Так оно и было, я был ничем. И помимо этой незначительности, мое уродство было особенно очевидным. Моя гнусная рожа обрекала меня на одиночество незаконнорожденного ребенка, почти отвергнутого, даже несмотря на то, что мать вторично вышла замуж за кассира с почты в Меймаке, городке, находившемся на полпути между Сьомом и Юсселем, а сестра работала преподавателем в лицее. Я ничего из себя не представлял по сравнению с этими зажиточными торгашами, пользовавшимися в Юсселе уважением.

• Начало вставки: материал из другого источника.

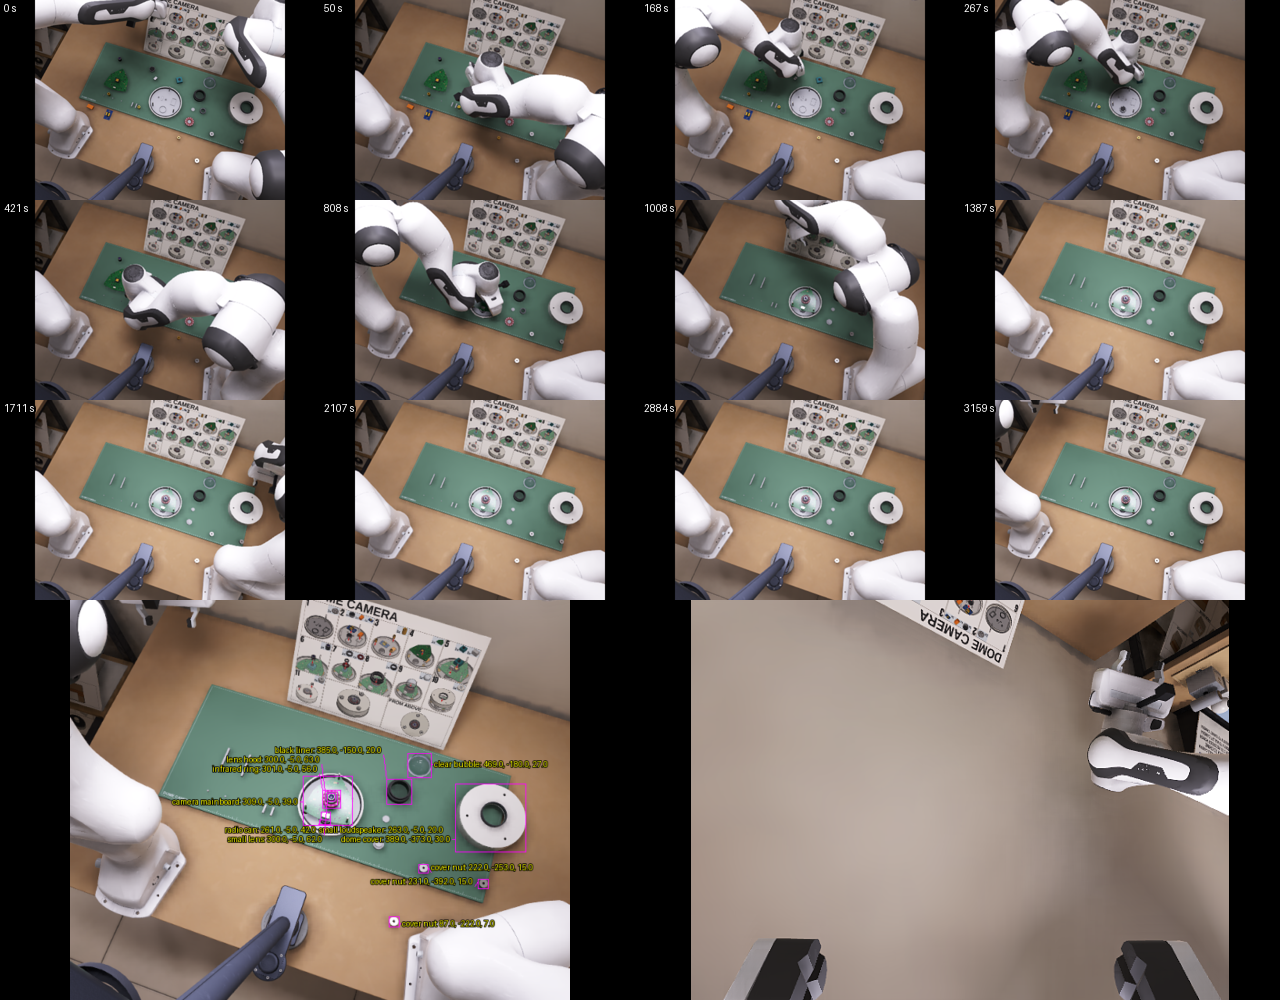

Я жил своим уродством, ставшим знаменем моего положения сына из неблагополучной семьи, а следовательно, недостойного для дружбы. Провинция все еще предпочитала ценить внешний облик больше сущности человека, как говорила мне сестра, которая и сама от этого страдала не меньше и мечтала переехать из Юсселя в большой город.

VII

Я был не просто уродлив: я был слишком уродлив, и это определение объясняло мое положение и что меня ждет в будущем. Мне нужно было найти решение, которое не могли подсказать ни книги, ни люди. Сказать мне, что я слишком некрасив, для четы Нэгр, родителей Брижит, было чем-то вроде возможности окунуть лицо дочери в живую воду и преобразить ее. Это помогло бы ей соответствовать социальному положению и вернуть гордость за свое имя: мы жили в то время, когда Брижит Бардо была живой эротической легендой. Именно в честь актрисы родители и дали дочери это имя, а, возможно, еще для того, чтобы забыть свою фамилию Нэгр, означавшую «черный», как и фамилия Ленуар. Они считали свою фамилию отвратительной из-за этих чернокожих, которых становилось во Франции все больше и больше, поэтому говорили, что мир перевернулся. Родители Брижит надеялись, что когда-нибудь настанет день, и какой-нибудь хорошо сложенный парень возьмет их дочь замуж и даст ей другую фамилию, а с ней и другое лицо. Действительно, фамилия и внешний облик связаны между собой, словно кожа и кровь. Носить фамилию Питр, Лов, Нифль или Зирфиль считалось несчастьем. Я знавал одну нормандку, Женевьев Леиде{ В переводе с французского означает «отвратительный». – Прим. пер.}, она, будучи красивой, казалось, делала все, чтобы иронично соответствовать своей фамилии, которой гордилась и которую ненавидела, но это делало ее еще более красивой. Банальность моей фамилии не спасала меня: будь у меня более звучная фамилия, я, возможно, преобразился бы. Именно поэтому я радовался, что не взял девичью фамилию матери Шамсекс. Если в Лимузене вместо окончания «секс» произносили «сэ» (Шамсэ), то в других регионах приходилось бы постоянно поправлять людей, которые выговаривали бы слово «секс» как по незнанию, так и из удовольствия добавить к моему уродству смешной и вызывающий «секс». Что же касается изгнания из дома семейства Нэгр, то я нахожу это вполне естественным, и не только естественным, но и совершенно справедливым, при таком несчастье, как отсутствие красоты. Я находил утешение в мысли, что отвратительным было только мое лицо, а не тело и ум (если я могу так выразиться, не боясь показаться самонадеянным). И не то, что женщины (только они вместе с некоторыми очаровательно анахроничными христианами) продолжают называть душой.